Years later, we would discover—or I should say, Anne would discover, as she was the one who dug through declassified records in drab government buildings—the truth about our father’s career as a spy. During World War II he’d done intelligence work with the OSS. Not long before we moved to Brazil, he had been recruited by some wartime colleagues who’d found their way into the administration of the fledgling CIA. Dad’s specialty was disinformation and psychological warfare. So, in regions the agency hoped to destabilize, Dad had actually, as some rumors went, launched pirate radio stations from forested hillsides, disseminating alarming false reports of local government plots to imprison large swaths of the populace or burn whole villages to the ground. On more than one occasion, according to the dry, bureaucratic language of the official reports, he had “successfully destabilized Soviet-friendly regions,” providing his superiors with sufficient justification to “tactically intervene.” Dad was very good at his job, from what Anne could surmise, and when the agency lost him it must have come as quite a blow.
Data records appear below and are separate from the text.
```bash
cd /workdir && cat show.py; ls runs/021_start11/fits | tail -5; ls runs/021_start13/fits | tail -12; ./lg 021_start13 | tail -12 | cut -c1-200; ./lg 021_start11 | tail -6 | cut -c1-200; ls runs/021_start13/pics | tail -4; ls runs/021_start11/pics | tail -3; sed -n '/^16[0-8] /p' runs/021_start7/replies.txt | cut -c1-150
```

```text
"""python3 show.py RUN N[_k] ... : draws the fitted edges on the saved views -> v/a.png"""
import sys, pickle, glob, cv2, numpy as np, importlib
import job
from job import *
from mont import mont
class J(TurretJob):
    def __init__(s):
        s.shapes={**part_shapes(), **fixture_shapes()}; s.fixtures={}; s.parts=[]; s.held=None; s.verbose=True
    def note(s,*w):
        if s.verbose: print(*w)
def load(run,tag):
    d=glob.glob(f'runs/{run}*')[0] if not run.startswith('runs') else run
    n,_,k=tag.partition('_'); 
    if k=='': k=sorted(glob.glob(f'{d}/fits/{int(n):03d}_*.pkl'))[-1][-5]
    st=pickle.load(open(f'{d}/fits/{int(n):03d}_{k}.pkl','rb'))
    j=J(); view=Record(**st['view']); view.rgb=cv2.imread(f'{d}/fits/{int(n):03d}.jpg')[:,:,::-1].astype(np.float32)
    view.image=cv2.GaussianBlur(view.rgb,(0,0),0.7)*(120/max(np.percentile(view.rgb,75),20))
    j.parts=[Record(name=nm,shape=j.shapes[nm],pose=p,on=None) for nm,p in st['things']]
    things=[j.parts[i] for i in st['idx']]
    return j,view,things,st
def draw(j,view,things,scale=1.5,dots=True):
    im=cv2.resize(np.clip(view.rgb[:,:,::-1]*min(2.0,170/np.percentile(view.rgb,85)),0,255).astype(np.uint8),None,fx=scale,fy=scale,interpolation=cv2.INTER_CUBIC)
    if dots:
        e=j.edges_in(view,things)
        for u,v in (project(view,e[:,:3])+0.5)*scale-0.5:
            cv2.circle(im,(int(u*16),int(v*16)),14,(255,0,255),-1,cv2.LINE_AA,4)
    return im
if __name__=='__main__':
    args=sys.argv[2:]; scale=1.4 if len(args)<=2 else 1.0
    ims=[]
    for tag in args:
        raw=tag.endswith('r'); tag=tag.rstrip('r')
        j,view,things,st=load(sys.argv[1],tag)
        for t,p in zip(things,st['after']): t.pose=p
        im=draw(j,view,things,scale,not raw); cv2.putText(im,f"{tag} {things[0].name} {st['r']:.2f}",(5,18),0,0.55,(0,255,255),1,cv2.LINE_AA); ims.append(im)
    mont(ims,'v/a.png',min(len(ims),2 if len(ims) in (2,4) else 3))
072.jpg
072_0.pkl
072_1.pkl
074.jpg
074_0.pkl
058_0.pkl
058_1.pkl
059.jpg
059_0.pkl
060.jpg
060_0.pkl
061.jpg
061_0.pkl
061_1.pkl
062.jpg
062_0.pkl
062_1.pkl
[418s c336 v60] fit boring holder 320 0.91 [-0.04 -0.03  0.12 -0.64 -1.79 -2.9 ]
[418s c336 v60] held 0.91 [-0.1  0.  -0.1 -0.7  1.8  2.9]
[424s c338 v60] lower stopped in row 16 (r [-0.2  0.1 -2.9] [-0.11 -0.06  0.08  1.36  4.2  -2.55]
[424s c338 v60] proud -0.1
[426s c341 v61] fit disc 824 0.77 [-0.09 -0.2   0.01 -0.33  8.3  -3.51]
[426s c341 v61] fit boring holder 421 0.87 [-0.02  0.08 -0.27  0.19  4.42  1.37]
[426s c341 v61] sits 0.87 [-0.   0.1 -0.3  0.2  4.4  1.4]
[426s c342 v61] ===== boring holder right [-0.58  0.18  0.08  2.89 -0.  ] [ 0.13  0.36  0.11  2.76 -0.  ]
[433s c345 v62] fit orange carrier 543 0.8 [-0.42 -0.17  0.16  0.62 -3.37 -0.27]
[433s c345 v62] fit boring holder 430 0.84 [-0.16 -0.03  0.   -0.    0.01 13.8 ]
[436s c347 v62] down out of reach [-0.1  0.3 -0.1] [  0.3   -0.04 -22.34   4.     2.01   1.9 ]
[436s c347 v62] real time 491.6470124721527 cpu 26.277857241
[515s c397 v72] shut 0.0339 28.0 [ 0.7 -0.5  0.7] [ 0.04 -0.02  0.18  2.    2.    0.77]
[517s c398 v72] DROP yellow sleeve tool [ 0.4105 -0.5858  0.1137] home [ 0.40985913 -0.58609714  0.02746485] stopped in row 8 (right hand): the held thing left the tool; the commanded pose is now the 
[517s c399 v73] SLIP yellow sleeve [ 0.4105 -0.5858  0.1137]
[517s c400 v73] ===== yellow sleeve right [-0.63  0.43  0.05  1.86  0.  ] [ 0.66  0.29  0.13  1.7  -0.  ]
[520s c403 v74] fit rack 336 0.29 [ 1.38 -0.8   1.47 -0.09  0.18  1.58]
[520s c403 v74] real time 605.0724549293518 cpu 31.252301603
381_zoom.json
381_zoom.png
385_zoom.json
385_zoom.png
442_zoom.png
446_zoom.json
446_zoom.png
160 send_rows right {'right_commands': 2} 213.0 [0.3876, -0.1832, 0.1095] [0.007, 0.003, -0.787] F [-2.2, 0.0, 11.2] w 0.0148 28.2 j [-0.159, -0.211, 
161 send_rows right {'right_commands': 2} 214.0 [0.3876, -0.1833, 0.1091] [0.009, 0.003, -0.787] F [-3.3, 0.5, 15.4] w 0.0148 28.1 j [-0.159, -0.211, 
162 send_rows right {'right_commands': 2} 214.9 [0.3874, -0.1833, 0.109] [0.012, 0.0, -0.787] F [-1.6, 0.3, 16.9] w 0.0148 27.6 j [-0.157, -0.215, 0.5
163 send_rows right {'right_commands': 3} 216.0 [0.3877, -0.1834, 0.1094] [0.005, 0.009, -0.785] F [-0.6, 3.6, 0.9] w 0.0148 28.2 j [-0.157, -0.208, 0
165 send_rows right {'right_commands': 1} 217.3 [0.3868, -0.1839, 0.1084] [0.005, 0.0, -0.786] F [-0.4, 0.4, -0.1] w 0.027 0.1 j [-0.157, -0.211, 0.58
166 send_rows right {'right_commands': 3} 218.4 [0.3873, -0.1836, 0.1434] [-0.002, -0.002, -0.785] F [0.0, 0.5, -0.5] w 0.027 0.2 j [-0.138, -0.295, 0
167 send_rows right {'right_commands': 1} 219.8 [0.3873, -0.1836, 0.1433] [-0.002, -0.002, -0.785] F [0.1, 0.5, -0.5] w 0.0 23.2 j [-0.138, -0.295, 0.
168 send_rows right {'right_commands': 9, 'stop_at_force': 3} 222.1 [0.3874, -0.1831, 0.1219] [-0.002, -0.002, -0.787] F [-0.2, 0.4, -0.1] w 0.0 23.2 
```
Because, thanks to Mother, they did lose him, at least as a Latin American operative.
With some distance, all three of us have been able to forgive Dad for what he did and even, to varying degrees, understand why he did it. At the time, though, we were as revolted by his alleged actions as anyone, if not more so. Should we have seen it coming, we wondered? Did we see it coming? Rex pointed out a handful of parallels between Dad’s shadow career and the stories we’d published as Salgado-MacKenzie. The first one, for instance, about MacTavish and his great campaign of disinformation—had we intuited our father’s secret vocation and, unable to confront it directly, channeled it into these ridiculous stories? Who could say. In any event, it wasn’t long before none of us could stand to show our faces in public, and so, in shame and horror, we all retreated to our grandparents’ fazenda.